Ribuan Pelajar Bukittinggi Terima Kacamata Gratis Hasil Bakti Sosial World Sight Day
BUKITTINGGI, iNEWSPadang.ID — Pemerintah Kota Bukittinggi bekerja sama dengan Gabungan Pengusaha Optic Indonesia (Gapopin) menyalurkan sebanyak 1.000 kacamata gratis kepada pelajar dan guru honorer se-Kota Bukittinggi. Penyerahan bantuan tersebut berlangsung di Balairung Rumah Dinas Wali Kota Bukittinggi, Rabu (14/1), sebagai tindak lanjut program bakti sosial World Sight Day.
Ketua Gapopin Sumatera Barat, Indra Yunaidi, menjelaskan bahwa kacamata gratis ini merupakan hasil pemeriksaan mata yang telah dilakukan terhadap pelajar Bukittinggi pada Oktober 2025 lalu. Data pemeriksaan tersebut kemudian dikirim ke laboratorium di Jakarta untuk proses produksi lensa dan bingkai kacamata sesuai standar optik.

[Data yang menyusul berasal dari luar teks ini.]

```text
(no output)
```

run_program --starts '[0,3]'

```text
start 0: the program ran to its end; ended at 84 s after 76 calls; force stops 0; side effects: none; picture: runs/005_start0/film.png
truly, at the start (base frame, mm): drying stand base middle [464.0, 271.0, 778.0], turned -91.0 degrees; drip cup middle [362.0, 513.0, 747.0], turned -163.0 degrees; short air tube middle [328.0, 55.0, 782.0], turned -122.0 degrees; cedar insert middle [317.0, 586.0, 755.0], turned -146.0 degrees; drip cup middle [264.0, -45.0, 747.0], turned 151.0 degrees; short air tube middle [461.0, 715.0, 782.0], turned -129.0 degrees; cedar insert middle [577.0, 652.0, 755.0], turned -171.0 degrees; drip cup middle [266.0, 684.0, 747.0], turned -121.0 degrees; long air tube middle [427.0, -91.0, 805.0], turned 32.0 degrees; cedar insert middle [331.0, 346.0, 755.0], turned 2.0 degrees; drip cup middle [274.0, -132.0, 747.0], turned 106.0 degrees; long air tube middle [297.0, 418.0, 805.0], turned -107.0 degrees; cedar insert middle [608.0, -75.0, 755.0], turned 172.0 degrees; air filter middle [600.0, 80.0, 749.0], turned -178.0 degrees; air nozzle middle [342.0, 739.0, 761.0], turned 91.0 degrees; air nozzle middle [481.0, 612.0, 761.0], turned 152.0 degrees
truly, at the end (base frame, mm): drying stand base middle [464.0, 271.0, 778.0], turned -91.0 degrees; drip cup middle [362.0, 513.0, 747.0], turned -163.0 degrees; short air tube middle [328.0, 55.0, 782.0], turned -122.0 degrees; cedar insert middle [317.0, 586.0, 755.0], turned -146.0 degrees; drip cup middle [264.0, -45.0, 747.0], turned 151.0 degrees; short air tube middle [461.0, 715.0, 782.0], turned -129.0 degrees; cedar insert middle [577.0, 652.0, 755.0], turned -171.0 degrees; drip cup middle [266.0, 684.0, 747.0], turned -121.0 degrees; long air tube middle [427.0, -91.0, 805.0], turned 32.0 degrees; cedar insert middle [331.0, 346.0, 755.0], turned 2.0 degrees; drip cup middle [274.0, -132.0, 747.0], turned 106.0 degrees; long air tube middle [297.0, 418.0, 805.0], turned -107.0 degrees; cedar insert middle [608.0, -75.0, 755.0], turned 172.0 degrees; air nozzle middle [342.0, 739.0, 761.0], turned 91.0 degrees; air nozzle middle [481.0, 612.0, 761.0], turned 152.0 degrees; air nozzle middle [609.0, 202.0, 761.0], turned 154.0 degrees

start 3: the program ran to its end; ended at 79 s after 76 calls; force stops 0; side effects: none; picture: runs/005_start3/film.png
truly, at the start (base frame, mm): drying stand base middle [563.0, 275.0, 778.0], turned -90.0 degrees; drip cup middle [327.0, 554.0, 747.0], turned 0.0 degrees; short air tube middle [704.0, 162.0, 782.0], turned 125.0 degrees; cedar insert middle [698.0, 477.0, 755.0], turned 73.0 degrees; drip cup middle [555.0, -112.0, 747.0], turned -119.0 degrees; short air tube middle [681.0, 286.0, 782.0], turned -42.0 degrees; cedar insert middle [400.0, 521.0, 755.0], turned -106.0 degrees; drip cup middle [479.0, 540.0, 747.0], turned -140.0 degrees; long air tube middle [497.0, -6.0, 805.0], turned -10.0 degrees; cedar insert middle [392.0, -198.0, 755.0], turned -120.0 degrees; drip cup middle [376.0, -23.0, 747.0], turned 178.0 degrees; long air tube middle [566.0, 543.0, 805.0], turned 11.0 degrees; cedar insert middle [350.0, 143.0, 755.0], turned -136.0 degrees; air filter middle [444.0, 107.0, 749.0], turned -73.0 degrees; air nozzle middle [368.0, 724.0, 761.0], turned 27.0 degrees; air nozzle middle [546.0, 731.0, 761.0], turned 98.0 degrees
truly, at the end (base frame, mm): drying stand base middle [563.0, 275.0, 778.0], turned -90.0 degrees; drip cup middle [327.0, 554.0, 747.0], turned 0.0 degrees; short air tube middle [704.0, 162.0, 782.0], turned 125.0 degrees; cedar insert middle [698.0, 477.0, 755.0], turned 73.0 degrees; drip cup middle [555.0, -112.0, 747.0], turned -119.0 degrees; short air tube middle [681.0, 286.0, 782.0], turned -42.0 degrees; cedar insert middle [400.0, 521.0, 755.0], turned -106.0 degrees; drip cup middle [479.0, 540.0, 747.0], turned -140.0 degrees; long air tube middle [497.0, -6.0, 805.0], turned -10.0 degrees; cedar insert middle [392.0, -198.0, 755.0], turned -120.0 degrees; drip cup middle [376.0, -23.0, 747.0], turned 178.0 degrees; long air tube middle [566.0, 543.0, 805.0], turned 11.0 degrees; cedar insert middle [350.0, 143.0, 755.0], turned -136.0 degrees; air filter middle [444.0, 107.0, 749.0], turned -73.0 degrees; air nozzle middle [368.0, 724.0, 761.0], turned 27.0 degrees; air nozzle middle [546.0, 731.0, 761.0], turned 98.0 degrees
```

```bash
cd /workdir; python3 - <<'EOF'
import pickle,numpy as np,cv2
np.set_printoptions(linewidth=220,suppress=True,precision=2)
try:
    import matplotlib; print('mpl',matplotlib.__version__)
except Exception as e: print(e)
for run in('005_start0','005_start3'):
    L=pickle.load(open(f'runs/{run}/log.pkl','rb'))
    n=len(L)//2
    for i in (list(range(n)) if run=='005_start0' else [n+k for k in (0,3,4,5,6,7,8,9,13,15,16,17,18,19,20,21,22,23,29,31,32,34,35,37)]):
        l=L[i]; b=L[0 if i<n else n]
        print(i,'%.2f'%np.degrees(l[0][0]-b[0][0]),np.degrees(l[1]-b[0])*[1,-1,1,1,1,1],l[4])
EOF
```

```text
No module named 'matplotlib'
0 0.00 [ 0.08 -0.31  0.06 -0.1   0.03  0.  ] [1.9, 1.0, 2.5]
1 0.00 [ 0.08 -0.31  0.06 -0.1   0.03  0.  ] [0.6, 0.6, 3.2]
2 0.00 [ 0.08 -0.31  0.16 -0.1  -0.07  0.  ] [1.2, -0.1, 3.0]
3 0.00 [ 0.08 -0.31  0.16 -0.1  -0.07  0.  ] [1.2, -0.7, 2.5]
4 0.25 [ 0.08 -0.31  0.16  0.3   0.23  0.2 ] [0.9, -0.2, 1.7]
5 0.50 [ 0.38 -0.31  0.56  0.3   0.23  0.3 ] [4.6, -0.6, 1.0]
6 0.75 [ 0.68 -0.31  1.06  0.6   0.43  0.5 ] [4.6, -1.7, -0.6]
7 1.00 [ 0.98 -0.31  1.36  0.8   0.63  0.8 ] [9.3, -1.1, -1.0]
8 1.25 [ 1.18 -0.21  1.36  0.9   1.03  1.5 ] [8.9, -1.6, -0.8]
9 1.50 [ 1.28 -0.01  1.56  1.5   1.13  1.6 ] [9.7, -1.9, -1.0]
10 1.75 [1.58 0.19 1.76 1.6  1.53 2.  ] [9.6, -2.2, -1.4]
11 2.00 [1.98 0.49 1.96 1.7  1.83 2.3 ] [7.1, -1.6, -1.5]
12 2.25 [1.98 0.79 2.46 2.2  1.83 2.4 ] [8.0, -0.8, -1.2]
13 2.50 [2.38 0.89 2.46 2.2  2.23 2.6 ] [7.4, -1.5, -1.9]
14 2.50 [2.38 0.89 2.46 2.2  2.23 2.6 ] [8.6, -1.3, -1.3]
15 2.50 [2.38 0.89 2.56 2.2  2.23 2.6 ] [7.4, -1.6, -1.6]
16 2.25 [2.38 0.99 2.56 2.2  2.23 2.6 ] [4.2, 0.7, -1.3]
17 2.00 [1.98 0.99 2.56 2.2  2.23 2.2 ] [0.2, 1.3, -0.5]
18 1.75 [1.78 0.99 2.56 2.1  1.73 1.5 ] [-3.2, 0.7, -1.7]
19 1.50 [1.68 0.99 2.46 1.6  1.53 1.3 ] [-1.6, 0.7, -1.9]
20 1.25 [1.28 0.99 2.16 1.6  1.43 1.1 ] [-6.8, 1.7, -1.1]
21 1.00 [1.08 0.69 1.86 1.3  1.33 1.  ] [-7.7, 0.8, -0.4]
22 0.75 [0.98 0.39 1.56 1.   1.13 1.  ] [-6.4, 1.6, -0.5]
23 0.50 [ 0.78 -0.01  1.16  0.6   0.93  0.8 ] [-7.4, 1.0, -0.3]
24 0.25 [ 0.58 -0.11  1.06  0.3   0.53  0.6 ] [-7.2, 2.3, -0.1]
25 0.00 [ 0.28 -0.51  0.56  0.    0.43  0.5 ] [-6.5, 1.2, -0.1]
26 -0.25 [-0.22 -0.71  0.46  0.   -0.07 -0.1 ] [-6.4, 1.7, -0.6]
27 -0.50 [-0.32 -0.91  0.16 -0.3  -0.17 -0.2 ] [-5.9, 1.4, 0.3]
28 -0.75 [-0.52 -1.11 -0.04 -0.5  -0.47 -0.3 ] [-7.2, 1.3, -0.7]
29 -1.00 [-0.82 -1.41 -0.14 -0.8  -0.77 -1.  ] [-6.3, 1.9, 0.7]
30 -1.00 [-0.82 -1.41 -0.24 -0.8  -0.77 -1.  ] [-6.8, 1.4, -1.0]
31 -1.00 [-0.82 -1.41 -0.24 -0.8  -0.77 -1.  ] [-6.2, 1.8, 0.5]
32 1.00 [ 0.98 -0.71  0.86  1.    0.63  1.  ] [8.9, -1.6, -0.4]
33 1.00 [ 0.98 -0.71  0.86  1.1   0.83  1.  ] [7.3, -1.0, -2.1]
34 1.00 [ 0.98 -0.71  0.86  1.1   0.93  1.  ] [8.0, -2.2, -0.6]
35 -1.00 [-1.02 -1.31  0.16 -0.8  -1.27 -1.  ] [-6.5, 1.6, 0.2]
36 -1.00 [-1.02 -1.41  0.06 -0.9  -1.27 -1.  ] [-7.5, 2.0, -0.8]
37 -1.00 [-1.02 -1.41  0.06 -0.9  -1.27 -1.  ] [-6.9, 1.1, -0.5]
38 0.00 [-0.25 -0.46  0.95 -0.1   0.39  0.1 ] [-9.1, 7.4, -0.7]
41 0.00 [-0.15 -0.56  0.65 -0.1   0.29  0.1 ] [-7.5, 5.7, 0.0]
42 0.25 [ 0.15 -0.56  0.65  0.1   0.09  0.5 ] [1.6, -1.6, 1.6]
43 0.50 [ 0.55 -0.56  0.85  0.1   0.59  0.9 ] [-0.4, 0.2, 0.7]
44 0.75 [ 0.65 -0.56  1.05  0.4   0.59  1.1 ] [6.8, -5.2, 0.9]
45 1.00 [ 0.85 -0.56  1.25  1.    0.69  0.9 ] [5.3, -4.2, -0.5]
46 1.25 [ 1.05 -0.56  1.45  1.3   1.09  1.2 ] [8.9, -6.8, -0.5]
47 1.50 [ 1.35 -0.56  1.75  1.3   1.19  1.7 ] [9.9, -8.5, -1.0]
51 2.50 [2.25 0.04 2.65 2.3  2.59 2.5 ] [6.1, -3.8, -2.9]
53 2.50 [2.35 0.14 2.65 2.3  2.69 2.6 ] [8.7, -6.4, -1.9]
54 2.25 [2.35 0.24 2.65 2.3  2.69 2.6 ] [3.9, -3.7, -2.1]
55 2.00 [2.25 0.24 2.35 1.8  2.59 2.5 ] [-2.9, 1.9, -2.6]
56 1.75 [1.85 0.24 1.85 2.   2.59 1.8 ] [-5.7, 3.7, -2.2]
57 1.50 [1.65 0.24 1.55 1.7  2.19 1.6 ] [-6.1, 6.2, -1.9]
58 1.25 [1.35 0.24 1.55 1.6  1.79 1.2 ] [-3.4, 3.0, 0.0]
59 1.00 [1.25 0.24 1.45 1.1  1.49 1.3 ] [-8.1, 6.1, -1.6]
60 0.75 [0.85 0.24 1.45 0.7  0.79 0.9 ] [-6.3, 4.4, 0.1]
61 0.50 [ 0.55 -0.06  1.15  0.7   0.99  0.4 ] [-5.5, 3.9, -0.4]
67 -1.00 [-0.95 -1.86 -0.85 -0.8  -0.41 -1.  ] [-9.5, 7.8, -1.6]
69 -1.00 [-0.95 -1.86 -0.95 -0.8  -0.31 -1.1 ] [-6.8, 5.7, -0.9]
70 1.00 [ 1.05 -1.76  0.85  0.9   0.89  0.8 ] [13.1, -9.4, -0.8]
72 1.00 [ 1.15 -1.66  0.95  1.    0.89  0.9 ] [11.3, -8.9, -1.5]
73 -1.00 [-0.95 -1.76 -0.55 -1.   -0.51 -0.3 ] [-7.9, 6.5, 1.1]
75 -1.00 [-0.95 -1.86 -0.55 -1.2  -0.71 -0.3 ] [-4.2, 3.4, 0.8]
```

“Terima kasih kepada Pemerintah Kota Bukittinggi yang telah memfasilitasi program bakti sosial ini. Pemeriksaan mata dilakukan beberapa bulan lalu, dan hari ini kacamata yang sudah selesai diproduksi kami serahkan. Lensanya benar-benar disesuaikan dengan kebutuhan masing-masing pelajar, bahkan ada yang dipesan khusus sesuai ukuran,” ujar Indra.
Ia menambahkan, program ini merupakan kegiatan serentak Gapopin di seluruh Indonesia sebagai bentuk kepedulian terhadap kesehatan mata, khususnya bagi anak usia sekolah yang rentan mengalami gangguan penglihatan.
Wakil Wali Kota Bukittinggi, Ibnu Asis, menyampaikan apresiasi dan terima kasih kepada Gapopin Sumbar atas kontribusi nyata tersebut. Menurutnya, bantuan kacamata ini akan sangat membantu pelajar dalam mengikuti proses belajar mengajar secara optimal.
“Kegiatan ini menunjukkan kepedulian Gapopin Sumbar terhadap dunia pendidikan. Dengan kacamata ini, anak-anak kita dapat belajar dengan lebih nyaman tanpa terkendala masalah penglihatan,” kata Ibnu Asis.
Berdasarkan data panitia, kacamata gratis disalurkan kepada 236 pelajar sekolah dasar, 217 pelajar sekolah menengah pertama, 166 pelajar sekolah menengah atas, dan 213 pelajar sekolah menengah kejuruan. Selain itu, bantuan juga diberikan kepada 16 pelajar sekolah luar biasa serta 127 guru honorer.